Ou pourquoi ses pilotes et opérateurs de drones ont continué les frappes contre les équipes de secours d’urgence chargées de la destruction initiale. Y avait-il des informations selon lesquelles Deif ne se cachait pas seulement dans le camp, mais qu'il y était également resté pour déterrer les survivants ? 

Ou comment tuer et mutiler des centaines de civils dans le but de frapper deux combattants du Hamas pourrait satisfaire aux principes les plus fondamentaux du droit international. La « proportion » et la « distinction » exigent que les armées mettent en balance l’avantage militaire d’une attaque et le nombre de victimes civiles attendues. 

Vengeance biblique

Mais Israël a bouleversé les règles de la guerre. Selon des sources au sein de l’armée israélienne, celle-ci considère désormais acceptable de tuer plus de 100 civils palestiniens à la poursuite d’un seul commandant du Hamas – un commandant, notons-le, qui sera simplement remplacé dès sa mort.

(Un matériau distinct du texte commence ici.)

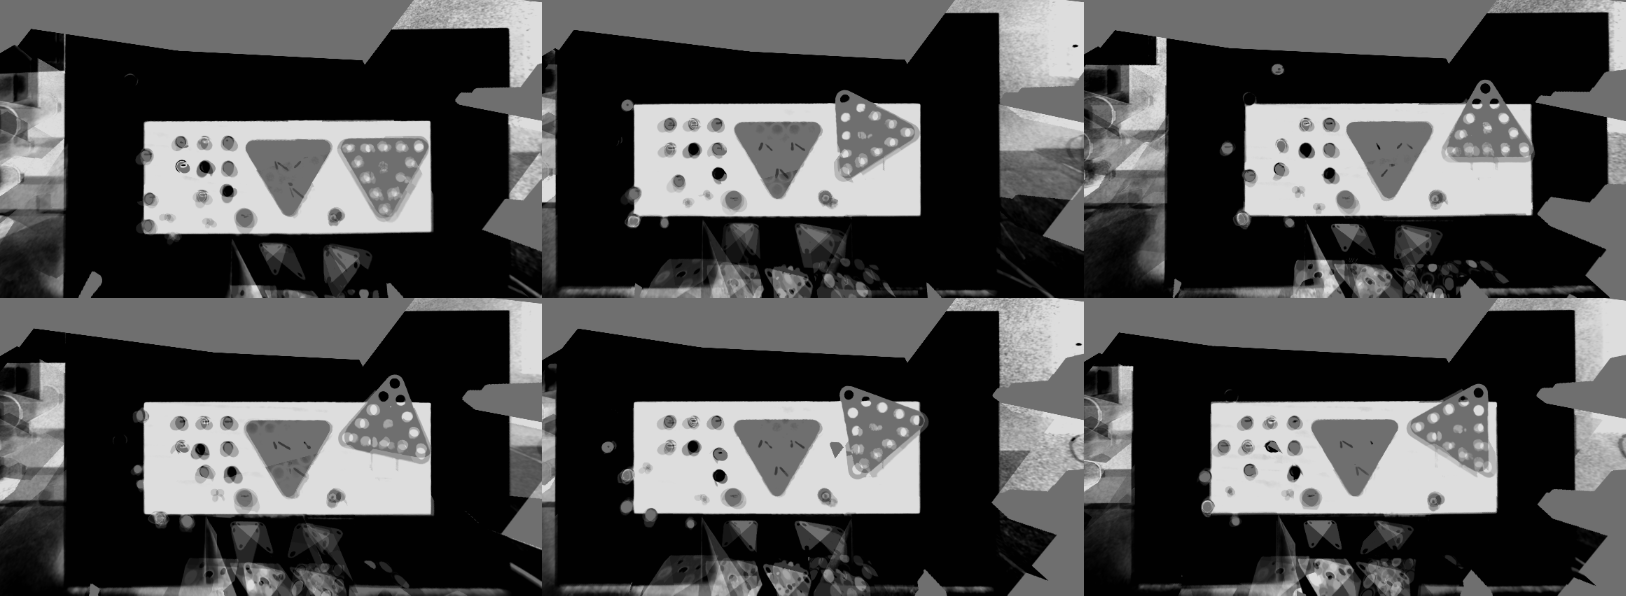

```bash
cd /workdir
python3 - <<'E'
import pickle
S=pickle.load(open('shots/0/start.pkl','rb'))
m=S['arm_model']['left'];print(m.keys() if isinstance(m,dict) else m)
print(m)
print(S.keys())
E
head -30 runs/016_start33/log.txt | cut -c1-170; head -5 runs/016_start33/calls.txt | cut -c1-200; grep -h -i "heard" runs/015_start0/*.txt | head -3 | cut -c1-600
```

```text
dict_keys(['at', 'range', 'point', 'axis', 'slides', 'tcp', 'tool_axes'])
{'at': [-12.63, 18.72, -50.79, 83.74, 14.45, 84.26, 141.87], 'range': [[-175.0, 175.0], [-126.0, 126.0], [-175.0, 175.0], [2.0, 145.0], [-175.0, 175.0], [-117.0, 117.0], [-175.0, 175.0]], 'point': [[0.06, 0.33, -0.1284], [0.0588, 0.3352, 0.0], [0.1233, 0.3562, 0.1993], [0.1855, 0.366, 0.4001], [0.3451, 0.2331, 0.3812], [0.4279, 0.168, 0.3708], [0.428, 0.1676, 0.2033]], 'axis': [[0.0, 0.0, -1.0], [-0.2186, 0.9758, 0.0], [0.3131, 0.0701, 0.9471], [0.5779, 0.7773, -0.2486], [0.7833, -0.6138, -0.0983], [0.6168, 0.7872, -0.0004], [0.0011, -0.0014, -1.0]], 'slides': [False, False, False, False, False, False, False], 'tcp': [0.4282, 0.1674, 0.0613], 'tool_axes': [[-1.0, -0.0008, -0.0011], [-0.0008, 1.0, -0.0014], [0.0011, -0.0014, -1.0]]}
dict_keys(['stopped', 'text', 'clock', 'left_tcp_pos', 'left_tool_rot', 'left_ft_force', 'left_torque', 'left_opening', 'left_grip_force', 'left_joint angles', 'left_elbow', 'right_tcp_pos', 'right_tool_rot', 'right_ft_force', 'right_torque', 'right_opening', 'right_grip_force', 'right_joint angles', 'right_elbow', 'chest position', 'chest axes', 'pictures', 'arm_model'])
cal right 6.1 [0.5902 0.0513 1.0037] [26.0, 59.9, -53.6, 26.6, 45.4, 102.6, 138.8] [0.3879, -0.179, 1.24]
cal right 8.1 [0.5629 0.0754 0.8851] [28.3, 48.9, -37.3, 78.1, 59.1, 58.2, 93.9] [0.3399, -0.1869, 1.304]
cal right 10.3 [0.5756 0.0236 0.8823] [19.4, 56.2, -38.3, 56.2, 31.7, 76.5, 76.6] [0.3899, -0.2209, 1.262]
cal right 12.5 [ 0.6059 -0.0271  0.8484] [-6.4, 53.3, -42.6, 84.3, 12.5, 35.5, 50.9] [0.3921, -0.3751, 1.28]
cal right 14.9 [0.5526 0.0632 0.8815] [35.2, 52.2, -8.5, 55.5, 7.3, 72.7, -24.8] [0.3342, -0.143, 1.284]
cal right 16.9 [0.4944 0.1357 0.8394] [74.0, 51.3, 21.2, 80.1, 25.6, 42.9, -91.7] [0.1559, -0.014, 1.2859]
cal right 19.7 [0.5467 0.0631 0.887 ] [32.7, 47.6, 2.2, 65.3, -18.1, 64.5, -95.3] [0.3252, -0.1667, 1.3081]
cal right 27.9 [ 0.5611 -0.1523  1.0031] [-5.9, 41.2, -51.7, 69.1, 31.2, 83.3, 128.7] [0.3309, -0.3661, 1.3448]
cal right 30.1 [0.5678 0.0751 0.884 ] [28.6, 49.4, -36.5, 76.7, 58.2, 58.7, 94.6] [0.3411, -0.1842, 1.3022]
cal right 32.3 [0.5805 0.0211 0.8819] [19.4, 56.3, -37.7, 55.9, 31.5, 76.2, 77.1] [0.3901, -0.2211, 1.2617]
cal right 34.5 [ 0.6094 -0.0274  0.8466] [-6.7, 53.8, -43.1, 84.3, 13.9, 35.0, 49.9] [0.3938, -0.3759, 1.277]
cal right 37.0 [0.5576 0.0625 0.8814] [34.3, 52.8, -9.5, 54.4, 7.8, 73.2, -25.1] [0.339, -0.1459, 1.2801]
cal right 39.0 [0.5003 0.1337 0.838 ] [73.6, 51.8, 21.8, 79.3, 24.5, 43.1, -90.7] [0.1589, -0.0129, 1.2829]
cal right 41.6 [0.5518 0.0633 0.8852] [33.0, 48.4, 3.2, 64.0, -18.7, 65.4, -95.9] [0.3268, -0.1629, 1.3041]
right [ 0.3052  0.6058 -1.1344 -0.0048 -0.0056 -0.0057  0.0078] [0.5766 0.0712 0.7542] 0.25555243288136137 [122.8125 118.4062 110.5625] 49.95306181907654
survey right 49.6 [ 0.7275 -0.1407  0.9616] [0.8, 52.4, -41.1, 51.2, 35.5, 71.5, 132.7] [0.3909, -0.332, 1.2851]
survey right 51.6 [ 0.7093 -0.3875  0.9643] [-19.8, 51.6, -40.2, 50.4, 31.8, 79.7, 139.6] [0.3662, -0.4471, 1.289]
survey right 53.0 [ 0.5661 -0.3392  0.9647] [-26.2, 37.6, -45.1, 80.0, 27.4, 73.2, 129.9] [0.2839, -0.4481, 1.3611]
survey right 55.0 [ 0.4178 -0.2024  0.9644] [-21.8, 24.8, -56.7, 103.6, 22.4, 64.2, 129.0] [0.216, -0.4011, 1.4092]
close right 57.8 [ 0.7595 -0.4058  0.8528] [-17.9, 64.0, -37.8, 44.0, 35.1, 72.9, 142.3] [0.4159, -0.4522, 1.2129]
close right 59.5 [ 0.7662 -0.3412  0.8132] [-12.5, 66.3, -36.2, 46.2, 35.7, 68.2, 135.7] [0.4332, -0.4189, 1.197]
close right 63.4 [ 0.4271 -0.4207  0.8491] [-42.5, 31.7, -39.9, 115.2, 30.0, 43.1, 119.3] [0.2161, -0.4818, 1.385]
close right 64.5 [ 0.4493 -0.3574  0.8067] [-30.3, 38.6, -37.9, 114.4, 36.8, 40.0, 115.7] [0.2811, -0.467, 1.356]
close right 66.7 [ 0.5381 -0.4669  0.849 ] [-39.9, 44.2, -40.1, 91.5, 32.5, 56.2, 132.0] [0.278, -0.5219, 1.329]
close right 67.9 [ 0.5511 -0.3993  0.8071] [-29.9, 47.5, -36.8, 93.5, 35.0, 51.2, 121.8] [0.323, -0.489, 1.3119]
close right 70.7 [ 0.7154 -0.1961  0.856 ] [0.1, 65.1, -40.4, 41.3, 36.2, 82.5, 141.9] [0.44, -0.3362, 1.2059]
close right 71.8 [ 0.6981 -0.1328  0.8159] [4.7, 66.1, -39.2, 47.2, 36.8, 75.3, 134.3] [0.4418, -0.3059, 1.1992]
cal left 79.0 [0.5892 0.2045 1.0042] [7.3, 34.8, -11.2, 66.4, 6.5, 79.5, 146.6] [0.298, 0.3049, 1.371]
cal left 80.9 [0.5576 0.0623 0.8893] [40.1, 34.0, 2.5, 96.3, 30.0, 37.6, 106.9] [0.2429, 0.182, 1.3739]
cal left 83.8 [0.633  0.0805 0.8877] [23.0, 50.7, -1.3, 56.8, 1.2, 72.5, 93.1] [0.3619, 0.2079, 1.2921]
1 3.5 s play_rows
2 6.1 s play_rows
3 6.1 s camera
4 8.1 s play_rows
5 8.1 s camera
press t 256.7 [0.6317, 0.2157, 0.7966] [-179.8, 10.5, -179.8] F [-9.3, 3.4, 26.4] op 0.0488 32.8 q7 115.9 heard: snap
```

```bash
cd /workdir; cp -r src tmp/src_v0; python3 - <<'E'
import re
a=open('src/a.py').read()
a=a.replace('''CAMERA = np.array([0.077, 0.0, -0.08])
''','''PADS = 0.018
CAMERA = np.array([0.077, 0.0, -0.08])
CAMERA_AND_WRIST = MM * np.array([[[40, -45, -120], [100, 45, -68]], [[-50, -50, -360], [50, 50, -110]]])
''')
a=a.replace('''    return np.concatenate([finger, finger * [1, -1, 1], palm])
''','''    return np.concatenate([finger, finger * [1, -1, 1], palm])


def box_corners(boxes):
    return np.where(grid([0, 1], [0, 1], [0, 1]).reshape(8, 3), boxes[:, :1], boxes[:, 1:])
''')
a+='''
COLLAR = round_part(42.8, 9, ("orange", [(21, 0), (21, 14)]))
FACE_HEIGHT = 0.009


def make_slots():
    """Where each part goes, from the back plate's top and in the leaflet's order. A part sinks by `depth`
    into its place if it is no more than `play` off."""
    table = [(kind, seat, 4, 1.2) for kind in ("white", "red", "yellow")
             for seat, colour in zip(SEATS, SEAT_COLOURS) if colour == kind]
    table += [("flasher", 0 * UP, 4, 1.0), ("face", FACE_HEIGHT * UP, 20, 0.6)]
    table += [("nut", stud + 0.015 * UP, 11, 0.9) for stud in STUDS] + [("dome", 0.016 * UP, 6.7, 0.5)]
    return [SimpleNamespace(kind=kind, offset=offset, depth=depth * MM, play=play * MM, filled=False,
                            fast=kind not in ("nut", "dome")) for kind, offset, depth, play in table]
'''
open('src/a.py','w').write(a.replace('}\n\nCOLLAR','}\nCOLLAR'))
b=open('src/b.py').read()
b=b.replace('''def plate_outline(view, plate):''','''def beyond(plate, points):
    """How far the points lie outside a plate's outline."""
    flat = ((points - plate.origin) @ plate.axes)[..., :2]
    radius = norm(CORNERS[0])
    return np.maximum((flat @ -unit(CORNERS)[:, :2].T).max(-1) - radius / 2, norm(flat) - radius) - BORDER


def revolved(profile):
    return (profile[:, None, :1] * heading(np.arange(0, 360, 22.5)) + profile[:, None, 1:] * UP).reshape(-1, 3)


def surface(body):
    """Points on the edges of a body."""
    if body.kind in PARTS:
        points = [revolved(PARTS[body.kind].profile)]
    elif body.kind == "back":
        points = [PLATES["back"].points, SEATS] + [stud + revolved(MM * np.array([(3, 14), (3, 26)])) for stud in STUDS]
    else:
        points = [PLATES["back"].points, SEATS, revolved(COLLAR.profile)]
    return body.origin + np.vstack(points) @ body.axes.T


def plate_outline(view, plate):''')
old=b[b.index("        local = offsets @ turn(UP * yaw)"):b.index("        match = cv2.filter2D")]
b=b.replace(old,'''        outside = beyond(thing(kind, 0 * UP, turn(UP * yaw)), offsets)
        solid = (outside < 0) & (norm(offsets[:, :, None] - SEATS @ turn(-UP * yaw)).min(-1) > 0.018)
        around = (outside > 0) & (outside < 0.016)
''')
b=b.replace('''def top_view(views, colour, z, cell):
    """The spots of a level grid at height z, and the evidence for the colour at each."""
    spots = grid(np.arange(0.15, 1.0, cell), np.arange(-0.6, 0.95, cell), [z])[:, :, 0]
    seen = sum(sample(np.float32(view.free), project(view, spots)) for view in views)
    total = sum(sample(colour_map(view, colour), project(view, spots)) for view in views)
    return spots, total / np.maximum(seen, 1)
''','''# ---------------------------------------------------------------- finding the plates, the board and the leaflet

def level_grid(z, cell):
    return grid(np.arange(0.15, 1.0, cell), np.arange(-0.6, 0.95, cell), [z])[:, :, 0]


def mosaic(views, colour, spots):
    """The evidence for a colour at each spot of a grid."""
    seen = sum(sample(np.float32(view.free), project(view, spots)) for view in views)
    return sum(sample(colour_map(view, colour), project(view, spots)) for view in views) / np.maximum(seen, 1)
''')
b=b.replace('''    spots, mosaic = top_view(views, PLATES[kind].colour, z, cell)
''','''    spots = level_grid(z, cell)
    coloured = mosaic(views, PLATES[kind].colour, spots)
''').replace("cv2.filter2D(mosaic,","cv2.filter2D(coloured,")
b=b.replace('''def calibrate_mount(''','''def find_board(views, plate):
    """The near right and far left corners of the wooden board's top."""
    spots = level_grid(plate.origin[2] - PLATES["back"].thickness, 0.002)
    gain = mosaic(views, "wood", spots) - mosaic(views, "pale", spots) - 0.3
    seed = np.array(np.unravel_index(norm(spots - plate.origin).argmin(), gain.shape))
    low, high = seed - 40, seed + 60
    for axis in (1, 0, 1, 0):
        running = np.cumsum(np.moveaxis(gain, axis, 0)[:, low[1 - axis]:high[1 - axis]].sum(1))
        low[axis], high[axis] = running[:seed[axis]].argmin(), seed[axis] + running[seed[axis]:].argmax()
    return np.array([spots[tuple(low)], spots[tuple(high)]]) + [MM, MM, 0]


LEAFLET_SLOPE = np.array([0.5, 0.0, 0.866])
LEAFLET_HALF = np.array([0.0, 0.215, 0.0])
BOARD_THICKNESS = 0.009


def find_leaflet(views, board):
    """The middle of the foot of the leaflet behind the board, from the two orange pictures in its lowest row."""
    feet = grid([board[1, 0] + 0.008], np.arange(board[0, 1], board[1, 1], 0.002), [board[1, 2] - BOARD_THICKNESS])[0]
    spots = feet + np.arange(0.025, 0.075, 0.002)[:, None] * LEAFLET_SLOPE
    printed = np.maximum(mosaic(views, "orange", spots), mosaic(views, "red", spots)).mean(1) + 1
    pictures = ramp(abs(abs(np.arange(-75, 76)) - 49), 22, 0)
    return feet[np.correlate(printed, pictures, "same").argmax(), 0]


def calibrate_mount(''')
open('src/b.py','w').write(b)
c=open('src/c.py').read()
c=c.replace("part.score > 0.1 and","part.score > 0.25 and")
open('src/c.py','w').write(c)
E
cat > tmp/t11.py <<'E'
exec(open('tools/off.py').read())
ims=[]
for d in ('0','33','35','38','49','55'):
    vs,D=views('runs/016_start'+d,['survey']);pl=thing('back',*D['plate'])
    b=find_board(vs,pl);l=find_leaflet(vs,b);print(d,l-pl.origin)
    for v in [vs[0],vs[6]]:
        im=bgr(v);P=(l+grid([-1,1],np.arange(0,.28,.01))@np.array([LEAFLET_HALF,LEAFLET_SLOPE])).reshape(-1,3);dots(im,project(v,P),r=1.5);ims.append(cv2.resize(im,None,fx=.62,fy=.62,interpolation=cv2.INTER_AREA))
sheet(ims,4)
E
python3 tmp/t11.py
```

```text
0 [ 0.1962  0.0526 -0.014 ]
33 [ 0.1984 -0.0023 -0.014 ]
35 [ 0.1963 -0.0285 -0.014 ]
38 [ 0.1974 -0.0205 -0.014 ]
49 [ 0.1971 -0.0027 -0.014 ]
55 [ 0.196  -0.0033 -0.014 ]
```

Même si les deux dirigeants du Hamas étaient assassinés, Israël ne pouvait avoir aucun doute sur le fait qu’il commettait un crime de guerre. Mais il a appris que plus ses crimes de guerre deviennent monnaie courante, moins ils sont médiatisés – et moins ils provoquent l’indignation.

Ces derniers jours, Israël a frappé plusieurs écoles des Nations Unies servant d'abris, tuant des dizaines de Palestiniens supplémentaires. Mardi, une autre frappe dans la « zone de sécurité » d’al-Mawasi a fait 17 morts. 

Selon l'agence des Nations Unies pour les réfugiés, Unrwa, plus de 70 % de ses écoles – presque toutes servant d'abris aux réfugiés – ont été bombardées

La semaine dernière, des médecins occidentaux volontaires à Gaza ont déclaré qu'Israël remplissait ses armes de shrapnels pour maximiser les blessures des personnes prises dans le rayon de l'explosion. Les enfants, en raison de leur plus petit corps, souffraient de blessures beaucoup plus graves

Les agences humanitaires ne peuvent pas soigner correctement les blessés, car Israël bloque l'entrée des fournitures médicales à Gaza.

Commettre des crimes de guerre, si les opinions publiques occidentales ne l'ont pas encore compris, est le but même de « l'opération militaire » lancée par Israël à Gaza à la suite de l'attaque d'une journée du Hamas le 7 octobre. 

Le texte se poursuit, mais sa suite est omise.